Gabriele Dell'Otto, Romics D'Oro, intervistato da Romics

 

Gabriele Dell'Otto, illustratore di grande talento e Romics D'Oro 2016, intervistato da Romics durante la XX edizione.

 

Dal suo lavoro sul fumetto e sui supereroi è passato all’illustrazione di testi classici come Pinocchio e la Divina Commedia. Perché ha fatto questa scelta?

Le cose che ho fatto al di fuori dei fumetti erano frutto di un’esigenza mia di produrre materiali personali che avessero un collegamento col mio background. Volevo proporre cose che mi avevano formato.

Nel lavorare su questi classici, ho rispetto per quello che è stato fatto: l’originale è l’originale. Io rispetto l’atmosfera di una storia, ma la elaboro nella mia chiave, adattandola a quello che sto proponendo.

 

 

Come è nata l’idea di illustrare la Divina Commedia?

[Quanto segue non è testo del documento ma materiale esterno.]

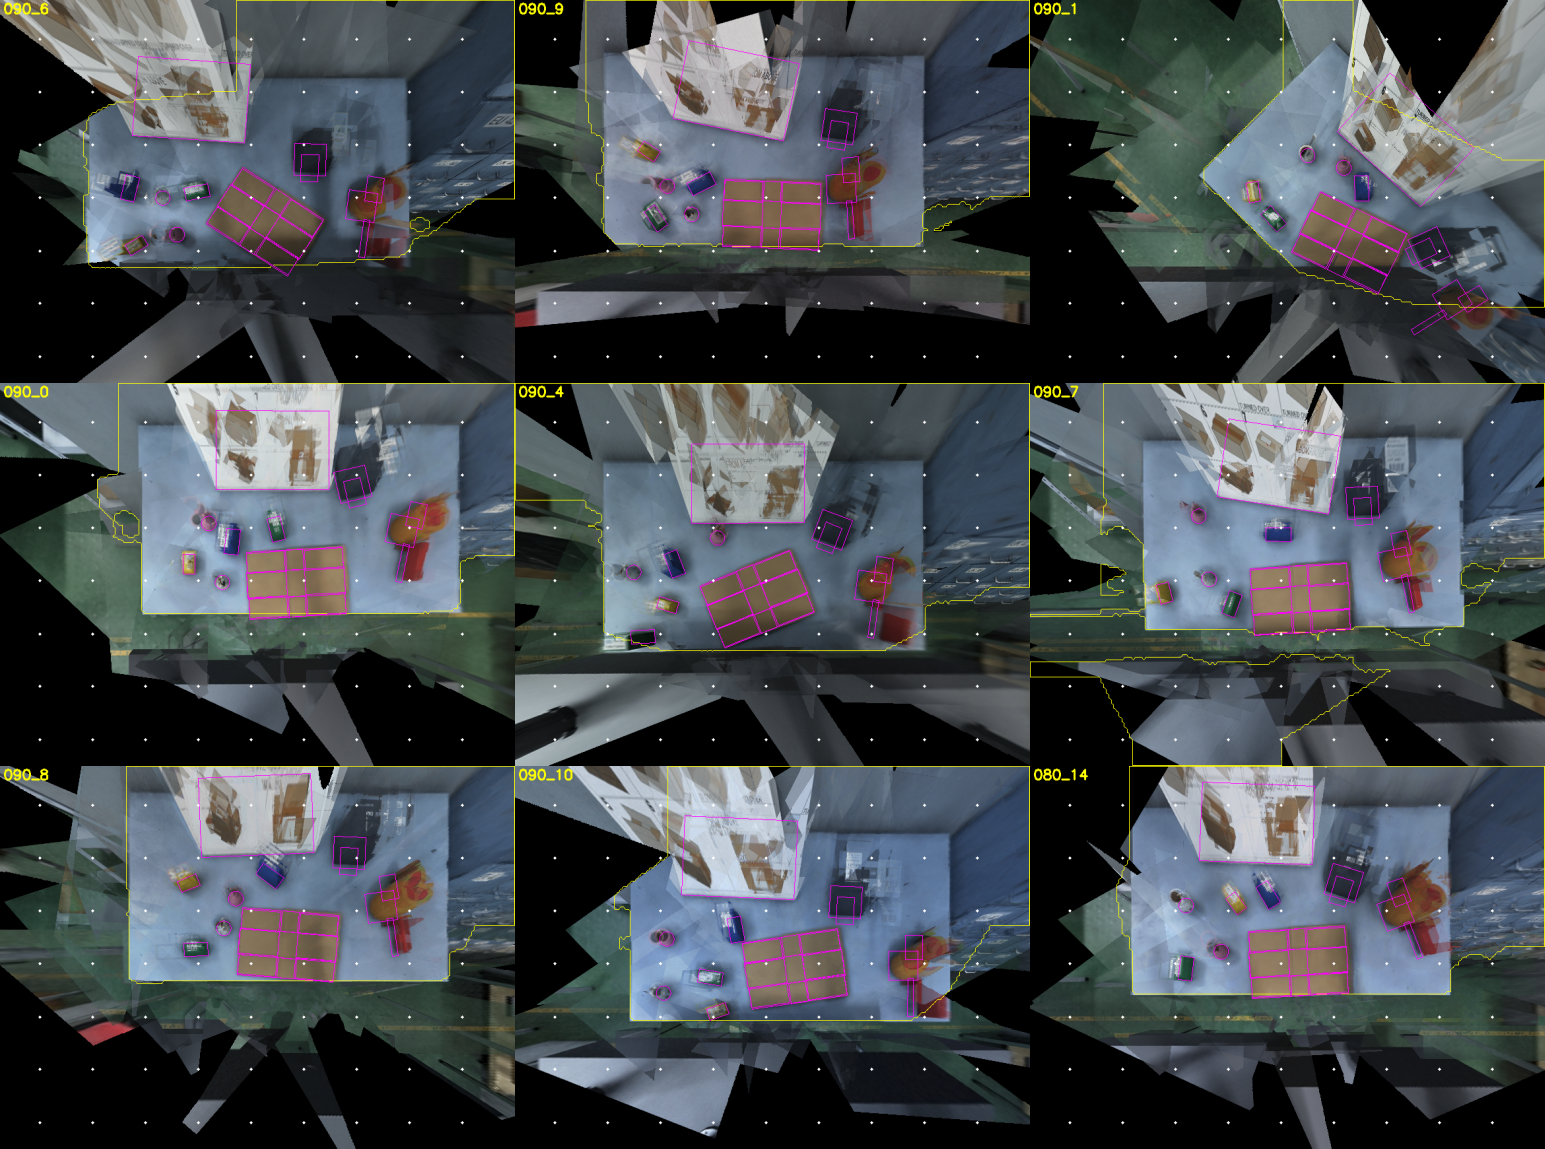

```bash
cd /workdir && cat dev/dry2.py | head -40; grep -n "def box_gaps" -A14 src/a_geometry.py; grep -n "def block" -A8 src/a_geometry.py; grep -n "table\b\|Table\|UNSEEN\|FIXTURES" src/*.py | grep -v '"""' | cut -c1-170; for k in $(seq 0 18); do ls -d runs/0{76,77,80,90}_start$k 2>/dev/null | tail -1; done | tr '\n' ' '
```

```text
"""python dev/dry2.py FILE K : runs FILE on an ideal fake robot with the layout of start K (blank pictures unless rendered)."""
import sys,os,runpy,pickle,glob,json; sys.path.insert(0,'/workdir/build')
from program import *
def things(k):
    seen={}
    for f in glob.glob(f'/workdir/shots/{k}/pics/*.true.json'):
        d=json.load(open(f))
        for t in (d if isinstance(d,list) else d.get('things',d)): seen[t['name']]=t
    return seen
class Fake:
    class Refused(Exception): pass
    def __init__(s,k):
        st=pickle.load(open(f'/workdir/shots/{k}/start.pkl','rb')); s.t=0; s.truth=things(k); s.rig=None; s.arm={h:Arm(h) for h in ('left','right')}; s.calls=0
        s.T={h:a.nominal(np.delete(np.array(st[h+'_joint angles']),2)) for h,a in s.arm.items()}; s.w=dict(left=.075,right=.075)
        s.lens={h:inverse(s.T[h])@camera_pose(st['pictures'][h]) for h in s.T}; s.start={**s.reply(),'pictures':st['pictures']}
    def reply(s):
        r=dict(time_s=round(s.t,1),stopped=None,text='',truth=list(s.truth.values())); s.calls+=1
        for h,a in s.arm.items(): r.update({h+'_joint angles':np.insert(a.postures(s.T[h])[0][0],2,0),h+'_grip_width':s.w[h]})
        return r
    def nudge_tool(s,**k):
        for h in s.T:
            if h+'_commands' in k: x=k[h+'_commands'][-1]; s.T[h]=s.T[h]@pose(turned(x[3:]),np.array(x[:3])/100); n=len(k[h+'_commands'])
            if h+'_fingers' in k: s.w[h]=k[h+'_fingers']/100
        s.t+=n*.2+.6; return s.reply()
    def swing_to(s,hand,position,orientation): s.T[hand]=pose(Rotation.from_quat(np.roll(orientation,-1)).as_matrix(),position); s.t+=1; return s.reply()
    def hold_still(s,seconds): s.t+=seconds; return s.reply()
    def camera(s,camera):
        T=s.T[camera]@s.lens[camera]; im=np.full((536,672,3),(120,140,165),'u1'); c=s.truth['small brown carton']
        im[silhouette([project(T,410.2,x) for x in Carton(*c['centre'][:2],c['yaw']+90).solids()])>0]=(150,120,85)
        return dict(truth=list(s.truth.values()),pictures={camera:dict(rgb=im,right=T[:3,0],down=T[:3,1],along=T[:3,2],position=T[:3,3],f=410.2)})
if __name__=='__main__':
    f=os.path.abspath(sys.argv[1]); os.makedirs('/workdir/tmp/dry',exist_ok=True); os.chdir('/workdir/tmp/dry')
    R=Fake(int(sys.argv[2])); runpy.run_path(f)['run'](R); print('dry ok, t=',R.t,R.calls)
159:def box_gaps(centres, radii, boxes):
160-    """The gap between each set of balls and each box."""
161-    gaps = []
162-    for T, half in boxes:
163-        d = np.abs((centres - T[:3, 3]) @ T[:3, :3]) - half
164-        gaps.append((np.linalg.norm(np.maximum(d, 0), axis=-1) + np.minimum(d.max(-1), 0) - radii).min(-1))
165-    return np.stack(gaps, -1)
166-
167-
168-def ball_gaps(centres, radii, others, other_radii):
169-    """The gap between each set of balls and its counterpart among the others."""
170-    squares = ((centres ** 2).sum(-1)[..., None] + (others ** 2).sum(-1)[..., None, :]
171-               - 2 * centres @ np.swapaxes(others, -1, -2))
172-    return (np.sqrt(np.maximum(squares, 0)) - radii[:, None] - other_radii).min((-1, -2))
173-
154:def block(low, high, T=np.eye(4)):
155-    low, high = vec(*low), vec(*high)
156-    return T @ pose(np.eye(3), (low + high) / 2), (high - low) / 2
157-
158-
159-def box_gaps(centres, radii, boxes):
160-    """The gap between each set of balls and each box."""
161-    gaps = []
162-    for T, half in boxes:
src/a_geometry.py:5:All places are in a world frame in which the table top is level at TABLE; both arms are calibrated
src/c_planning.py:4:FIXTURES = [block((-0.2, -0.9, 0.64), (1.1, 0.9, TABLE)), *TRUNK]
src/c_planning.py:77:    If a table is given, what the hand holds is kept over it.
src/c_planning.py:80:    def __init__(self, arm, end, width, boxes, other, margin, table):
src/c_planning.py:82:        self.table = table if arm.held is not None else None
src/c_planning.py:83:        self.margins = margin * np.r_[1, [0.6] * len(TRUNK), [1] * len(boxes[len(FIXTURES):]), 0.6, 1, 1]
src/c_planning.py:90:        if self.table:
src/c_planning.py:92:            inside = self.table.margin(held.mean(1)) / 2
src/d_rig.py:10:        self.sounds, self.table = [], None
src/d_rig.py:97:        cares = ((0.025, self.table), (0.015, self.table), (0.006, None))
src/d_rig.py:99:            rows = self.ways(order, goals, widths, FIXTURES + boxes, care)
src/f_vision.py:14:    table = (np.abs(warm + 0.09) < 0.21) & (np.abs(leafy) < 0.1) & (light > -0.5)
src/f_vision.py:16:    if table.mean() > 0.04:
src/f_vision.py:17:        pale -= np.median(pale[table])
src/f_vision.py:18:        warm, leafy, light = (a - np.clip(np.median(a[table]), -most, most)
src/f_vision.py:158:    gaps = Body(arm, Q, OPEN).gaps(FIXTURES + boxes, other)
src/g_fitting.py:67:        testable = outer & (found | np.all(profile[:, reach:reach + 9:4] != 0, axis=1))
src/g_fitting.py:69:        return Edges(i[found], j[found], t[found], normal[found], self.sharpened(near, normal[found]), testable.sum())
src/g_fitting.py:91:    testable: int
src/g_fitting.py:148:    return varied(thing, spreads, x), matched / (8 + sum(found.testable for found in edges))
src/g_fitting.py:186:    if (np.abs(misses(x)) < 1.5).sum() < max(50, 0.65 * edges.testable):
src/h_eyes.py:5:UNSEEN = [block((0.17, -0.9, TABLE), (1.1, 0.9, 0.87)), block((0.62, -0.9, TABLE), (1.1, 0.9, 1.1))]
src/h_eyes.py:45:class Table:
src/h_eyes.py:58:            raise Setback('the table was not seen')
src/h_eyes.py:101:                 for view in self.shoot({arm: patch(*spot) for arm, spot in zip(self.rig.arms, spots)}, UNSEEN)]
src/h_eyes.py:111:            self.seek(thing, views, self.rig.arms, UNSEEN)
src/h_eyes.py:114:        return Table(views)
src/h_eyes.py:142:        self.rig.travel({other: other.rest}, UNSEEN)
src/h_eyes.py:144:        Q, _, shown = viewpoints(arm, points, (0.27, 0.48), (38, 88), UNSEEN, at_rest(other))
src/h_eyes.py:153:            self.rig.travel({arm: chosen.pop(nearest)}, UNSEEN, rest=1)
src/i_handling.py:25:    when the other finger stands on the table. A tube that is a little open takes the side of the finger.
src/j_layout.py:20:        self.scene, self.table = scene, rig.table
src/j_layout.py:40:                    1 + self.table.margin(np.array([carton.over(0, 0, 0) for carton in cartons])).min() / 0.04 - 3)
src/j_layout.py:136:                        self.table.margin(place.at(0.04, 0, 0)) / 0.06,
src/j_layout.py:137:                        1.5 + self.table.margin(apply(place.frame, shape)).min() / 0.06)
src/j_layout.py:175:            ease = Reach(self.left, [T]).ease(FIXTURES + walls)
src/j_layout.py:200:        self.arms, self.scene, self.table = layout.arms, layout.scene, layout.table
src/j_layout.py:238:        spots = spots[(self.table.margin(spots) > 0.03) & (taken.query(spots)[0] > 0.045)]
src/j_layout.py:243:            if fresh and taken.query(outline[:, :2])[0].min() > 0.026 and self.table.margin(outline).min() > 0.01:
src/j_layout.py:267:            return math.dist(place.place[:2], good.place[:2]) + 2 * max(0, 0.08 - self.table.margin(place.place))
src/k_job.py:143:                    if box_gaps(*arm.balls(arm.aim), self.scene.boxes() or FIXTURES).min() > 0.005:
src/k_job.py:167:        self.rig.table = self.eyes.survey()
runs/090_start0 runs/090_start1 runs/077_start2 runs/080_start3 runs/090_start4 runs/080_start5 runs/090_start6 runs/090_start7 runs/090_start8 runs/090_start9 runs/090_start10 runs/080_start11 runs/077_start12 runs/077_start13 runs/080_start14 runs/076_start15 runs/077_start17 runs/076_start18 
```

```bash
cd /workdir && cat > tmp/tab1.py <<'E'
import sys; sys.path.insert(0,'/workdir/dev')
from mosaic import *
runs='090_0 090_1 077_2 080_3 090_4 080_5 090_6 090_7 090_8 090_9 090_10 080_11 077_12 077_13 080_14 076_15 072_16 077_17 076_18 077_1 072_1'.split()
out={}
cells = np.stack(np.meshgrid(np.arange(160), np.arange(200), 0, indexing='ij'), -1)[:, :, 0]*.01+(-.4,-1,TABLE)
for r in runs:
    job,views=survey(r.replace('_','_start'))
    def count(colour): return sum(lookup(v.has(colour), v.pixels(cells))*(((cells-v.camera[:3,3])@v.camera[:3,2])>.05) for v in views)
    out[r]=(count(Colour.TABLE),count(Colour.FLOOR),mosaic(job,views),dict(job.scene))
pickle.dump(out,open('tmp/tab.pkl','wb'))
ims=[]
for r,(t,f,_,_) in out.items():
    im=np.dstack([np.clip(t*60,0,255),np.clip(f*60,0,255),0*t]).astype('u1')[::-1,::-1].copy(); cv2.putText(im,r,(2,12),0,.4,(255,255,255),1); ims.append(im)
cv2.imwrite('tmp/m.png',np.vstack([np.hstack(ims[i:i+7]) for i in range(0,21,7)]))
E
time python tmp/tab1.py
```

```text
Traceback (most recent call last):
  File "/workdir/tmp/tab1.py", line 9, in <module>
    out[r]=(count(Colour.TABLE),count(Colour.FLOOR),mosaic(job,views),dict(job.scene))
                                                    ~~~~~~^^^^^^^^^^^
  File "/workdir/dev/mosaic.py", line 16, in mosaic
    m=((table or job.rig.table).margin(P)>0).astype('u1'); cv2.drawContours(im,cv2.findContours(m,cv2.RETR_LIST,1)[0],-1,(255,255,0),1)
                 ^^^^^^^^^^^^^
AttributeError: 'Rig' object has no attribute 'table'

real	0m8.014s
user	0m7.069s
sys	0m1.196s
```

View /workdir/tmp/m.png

La Divina Commedia è un discorso a parte nella mia produzione: è nata dall’incontro con Franco Nembrini. Andai a un lezione su Dante tenuta da Franco e scoprii che Dante parlava di me. Ho conosciuto poi personalmente Franco e ho deciso di mettere a servizio i miei dipinti per una nuova edizione della Divina Commedia con i suoi commenti. Volevamo creare qualcosa di utile perché i ragazzi si avvicinassero a un testo classico e capissero che in Italia abbiamo cose molto belle. Purtroppo vengono spesso dimenticate in modo preoccupante.

 

 

Con chi la pubblicherete?

Con la casa editrice di Franco, ma abbiamo molte proposte. Considerato che è una cosa mia e di Franco però non vorremmo troppe interferenze. E’ una nostra sfida.

 

 

Illustratori, disegnatori, fumettisti si nasce o si diventa?

Un po’ ci si nasce. Negli ultimi anni ho capito che ognuno ha un dono, nessuno escluso, ma questo dono va capito e valorizzato. In campo artistico, questa dote è evidente: fai un disegno ed è sotto gli occhi di tutti, è qualcosa di molto più visibile di una formula matematica. Io ho sempre avuto un grande amore per i fumetti, li ho sempre letti. Il mio media però è l’illustrazione, con l’immagine arrivo di più, riesco a trasmettere di più che con una storia. Spesso mi chiedono di fare delle copertine perché come illustratore faccio  un lavoro molto diverso. Claudio Villa, illustratore di Bonelli, mi ha scritto una volta una cosa che mi ha fatto commuovere, ma che è profondamente vera e cioè che è vero che un artista parla di sé, ma un grande artista parla anche di me. Con l’illustrazione mi sembra di arrivare maggiormente e meglio.